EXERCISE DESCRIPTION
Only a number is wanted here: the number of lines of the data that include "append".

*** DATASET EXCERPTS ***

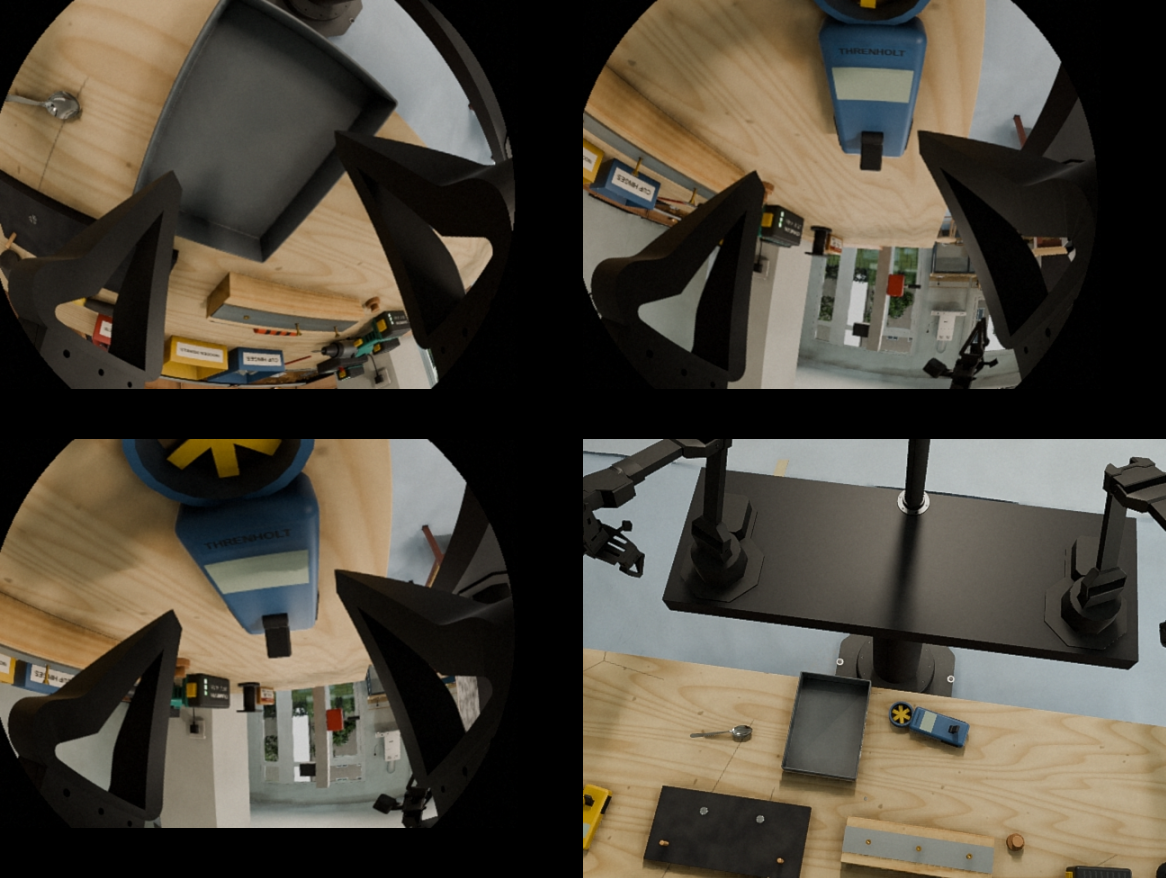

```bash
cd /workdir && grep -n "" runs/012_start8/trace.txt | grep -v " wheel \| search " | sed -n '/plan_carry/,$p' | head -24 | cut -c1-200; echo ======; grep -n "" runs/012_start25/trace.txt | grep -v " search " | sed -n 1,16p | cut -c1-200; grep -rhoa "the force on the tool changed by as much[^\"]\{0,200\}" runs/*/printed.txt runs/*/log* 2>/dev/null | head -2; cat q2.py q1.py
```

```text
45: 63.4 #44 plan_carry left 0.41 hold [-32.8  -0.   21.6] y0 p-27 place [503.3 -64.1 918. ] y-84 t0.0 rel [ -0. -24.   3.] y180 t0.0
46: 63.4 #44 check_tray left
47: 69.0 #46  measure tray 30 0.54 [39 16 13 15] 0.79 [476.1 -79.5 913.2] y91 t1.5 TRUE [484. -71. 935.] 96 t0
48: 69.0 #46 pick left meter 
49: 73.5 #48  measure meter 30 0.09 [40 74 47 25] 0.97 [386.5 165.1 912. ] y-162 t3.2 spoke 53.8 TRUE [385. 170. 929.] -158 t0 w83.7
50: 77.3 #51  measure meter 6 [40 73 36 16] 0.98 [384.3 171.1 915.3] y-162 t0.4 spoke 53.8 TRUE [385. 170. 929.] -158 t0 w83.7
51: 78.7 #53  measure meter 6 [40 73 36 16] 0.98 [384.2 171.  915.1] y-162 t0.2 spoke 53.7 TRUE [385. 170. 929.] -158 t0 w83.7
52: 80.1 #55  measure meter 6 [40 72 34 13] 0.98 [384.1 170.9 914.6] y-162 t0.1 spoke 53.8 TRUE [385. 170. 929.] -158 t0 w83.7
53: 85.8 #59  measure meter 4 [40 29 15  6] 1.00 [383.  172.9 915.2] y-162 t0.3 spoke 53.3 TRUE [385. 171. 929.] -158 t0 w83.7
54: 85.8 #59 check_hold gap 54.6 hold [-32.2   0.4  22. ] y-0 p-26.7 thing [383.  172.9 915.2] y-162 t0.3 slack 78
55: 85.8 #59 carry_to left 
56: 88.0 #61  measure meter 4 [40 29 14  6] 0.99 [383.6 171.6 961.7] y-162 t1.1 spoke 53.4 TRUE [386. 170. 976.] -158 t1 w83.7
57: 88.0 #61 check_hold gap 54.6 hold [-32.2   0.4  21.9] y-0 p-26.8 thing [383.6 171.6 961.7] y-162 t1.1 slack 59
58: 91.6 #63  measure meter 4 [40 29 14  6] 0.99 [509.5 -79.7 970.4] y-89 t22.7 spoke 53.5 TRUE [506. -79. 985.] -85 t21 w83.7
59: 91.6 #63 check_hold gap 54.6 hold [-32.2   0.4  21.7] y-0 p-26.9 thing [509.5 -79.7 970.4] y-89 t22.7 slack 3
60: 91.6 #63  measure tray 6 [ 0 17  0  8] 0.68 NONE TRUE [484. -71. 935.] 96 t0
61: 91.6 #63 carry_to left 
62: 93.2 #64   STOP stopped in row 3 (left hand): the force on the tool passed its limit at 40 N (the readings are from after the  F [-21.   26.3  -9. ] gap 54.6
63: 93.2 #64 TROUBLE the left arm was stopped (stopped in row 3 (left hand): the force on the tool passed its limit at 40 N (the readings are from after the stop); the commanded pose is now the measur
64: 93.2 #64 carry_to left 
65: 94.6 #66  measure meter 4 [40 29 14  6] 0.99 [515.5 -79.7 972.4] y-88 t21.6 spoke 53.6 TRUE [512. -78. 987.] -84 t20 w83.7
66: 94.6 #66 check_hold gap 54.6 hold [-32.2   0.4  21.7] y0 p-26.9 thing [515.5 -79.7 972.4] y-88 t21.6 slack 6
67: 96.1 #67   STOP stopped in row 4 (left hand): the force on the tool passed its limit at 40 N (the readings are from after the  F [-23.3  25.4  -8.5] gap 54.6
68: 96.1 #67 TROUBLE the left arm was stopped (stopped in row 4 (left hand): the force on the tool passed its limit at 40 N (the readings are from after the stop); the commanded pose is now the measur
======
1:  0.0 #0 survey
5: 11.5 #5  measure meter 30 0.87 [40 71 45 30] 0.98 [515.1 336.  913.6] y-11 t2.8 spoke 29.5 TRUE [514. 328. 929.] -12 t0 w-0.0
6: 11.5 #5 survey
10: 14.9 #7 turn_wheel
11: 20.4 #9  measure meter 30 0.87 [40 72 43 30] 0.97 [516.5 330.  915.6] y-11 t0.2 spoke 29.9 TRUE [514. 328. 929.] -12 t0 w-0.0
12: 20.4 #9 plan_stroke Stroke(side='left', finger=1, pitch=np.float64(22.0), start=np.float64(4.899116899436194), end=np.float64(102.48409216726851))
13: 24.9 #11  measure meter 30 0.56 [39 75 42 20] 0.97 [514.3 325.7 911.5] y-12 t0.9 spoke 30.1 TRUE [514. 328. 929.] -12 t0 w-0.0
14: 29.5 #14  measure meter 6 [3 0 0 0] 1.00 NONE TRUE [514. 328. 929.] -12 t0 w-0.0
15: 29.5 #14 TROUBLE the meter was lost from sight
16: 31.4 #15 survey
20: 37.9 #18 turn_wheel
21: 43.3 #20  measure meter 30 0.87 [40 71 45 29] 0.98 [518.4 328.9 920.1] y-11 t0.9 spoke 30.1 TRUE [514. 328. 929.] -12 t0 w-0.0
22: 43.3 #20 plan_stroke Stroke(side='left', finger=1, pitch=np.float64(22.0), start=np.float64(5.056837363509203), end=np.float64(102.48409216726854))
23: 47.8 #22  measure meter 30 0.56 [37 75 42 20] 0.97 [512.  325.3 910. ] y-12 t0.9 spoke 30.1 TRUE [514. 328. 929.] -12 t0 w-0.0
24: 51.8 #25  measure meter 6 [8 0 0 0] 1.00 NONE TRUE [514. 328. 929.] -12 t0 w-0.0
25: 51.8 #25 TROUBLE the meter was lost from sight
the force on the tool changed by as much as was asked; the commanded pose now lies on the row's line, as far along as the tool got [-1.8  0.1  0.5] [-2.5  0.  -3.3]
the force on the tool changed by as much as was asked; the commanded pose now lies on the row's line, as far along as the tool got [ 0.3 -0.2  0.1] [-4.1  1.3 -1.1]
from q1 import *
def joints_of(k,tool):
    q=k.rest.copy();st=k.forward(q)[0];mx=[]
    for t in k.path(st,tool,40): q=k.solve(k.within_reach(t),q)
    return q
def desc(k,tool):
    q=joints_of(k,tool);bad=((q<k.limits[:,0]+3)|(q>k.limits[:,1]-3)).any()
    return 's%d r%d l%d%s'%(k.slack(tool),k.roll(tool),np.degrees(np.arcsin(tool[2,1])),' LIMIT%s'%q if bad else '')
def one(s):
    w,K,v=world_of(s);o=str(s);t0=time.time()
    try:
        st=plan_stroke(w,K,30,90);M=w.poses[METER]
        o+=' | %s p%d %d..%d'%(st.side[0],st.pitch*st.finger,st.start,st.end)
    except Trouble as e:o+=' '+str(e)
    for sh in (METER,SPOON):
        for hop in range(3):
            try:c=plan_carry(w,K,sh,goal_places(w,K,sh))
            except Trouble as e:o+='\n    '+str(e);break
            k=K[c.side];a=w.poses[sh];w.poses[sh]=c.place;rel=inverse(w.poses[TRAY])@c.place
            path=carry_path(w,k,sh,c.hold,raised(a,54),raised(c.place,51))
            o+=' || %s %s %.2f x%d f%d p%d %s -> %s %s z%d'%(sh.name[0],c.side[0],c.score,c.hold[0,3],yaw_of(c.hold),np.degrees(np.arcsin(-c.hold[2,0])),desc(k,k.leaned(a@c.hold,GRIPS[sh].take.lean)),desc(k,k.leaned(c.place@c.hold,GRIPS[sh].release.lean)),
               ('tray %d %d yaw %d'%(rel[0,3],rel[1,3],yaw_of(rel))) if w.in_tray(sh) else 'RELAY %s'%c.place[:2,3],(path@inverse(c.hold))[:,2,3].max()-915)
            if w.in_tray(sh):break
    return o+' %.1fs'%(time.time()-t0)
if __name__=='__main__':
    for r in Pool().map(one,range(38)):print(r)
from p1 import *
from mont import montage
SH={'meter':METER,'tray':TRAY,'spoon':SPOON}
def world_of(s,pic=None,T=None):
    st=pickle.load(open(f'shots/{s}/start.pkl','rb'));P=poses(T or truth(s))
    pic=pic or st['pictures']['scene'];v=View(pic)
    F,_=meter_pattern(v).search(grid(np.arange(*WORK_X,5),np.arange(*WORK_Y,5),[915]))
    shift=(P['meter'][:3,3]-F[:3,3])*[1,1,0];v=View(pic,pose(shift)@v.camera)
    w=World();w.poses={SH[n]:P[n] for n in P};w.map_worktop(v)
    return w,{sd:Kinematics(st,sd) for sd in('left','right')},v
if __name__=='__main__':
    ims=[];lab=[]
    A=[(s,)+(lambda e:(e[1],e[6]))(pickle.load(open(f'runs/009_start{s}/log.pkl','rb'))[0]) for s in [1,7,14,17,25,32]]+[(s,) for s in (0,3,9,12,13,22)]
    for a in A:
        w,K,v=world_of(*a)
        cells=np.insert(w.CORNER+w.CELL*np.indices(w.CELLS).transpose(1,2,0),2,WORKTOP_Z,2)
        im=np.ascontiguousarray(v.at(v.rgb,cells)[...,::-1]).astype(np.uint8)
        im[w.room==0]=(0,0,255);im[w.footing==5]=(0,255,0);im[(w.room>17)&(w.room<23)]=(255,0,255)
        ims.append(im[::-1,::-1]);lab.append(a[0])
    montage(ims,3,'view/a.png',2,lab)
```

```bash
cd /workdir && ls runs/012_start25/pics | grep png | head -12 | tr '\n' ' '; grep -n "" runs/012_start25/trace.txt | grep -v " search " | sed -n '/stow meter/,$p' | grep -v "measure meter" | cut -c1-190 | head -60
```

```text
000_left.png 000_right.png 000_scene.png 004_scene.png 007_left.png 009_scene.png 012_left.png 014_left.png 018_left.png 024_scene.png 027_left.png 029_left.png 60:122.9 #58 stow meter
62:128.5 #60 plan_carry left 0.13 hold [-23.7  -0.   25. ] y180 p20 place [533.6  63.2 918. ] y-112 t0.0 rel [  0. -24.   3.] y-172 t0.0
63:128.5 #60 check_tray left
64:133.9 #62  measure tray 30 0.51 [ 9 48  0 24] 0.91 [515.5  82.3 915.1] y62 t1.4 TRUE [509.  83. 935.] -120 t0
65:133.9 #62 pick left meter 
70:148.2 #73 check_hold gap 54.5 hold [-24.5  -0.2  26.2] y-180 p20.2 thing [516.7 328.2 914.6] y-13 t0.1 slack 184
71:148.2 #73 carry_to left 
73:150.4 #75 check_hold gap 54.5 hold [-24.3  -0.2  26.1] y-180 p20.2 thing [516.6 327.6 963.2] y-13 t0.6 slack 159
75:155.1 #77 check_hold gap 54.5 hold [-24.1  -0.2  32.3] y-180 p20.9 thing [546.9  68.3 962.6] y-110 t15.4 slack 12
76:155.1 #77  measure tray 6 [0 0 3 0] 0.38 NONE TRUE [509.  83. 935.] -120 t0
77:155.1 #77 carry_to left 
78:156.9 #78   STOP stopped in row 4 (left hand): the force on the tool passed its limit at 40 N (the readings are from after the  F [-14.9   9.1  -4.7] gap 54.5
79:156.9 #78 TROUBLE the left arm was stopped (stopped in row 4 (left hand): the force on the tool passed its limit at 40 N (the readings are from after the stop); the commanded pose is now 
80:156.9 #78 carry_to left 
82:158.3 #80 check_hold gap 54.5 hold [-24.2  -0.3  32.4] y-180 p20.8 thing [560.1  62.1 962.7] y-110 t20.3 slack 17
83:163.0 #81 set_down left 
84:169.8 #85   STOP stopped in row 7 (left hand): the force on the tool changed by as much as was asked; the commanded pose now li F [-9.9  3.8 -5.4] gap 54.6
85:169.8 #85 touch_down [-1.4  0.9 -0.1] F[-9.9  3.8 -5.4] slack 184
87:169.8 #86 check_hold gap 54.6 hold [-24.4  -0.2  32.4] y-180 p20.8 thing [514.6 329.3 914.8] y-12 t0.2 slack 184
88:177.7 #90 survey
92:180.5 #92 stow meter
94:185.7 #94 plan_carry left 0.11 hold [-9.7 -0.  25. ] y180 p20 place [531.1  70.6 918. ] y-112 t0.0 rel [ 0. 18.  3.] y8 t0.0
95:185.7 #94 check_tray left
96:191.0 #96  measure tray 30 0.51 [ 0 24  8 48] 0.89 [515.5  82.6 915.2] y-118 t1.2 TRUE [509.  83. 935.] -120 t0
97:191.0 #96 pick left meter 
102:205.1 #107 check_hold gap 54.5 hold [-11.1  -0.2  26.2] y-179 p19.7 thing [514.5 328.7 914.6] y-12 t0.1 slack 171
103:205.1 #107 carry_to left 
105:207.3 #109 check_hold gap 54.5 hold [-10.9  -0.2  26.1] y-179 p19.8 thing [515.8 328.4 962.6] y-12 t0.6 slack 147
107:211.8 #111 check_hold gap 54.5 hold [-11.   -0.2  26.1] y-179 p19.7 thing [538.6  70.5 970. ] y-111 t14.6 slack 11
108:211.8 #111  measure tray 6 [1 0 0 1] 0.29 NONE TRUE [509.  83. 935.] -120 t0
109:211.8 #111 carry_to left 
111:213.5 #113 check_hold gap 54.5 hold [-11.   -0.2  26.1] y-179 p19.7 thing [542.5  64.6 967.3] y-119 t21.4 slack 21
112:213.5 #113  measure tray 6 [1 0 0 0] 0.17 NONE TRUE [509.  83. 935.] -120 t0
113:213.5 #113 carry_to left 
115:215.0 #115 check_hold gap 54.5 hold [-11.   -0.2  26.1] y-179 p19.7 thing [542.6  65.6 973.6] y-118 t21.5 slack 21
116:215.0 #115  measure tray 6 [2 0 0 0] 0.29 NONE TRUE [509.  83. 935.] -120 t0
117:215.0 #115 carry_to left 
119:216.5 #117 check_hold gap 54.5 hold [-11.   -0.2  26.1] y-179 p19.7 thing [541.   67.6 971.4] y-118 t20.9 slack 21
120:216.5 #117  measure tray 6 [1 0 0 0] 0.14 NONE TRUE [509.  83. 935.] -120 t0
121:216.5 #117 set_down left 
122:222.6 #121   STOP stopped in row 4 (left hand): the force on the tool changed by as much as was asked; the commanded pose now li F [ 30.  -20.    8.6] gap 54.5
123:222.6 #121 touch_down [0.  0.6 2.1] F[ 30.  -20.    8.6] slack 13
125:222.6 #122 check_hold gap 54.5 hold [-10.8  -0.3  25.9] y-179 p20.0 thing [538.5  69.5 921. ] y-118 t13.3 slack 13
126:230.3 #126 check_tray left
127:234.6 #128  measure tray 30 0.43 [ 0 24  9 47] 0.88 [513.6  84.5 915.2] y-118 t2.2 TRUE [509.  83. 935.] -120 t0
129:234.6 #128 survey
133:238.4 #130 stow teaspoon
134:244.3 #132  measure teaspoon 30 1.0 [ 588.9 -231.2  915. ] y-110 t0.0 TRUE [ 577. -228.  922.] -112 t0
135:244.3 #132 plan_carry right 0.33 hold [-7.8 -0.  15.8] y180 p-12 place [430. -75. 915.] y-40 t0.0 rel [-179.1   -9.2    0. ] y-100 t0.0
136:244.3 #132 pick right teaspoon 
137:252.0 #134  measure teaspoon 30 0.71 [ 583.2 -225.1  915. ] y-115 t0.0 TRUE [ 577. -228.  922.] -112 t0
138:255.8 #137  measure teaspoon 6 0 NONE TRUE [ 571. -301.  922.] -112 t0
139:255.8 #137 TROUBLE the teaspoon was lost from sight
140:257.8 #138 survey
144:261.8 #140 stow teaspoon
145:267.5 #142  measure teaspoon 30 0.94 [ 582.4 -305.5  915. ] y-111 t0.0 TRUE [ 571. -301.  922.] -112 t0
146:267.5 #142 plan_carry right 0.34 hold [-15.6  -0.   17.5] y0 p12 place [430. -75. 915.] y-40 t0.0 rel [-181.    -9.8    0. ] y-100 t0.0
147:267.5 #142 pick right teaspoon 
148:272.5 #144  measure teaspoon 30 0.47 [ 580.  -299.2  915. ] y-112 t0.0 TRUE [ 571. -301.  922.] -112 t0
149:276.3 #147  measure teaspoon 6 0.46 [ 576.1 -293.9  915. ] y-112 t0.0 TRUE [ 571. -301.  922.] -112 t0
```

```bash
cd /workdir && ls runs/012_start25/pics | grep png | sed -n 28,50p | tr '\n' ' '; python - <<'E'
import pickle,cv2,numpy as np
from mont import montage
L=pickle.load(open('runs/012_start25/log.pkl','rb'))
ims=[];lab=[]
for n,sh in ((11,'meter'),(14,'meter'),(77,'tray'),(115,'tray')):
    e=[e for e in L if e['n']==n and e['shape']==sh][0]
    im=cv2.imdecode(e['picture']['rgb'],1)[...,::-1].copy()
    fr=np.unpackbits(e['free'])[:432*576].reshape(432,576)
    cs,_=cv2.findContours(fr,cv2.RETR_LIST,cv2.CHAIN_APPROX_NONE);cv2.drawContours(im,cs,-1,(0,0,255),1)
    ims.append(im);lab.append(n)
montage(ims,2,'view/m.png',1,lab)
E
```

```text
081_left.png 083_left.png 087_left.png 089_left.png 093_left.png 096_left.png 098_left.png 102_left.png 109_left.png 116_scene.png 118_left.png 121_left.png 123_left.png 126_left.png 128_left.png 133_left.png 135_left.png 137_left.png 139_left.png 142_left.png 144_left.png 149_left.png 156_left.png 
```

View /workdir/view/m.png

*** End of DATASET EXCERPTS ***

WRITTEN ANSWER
2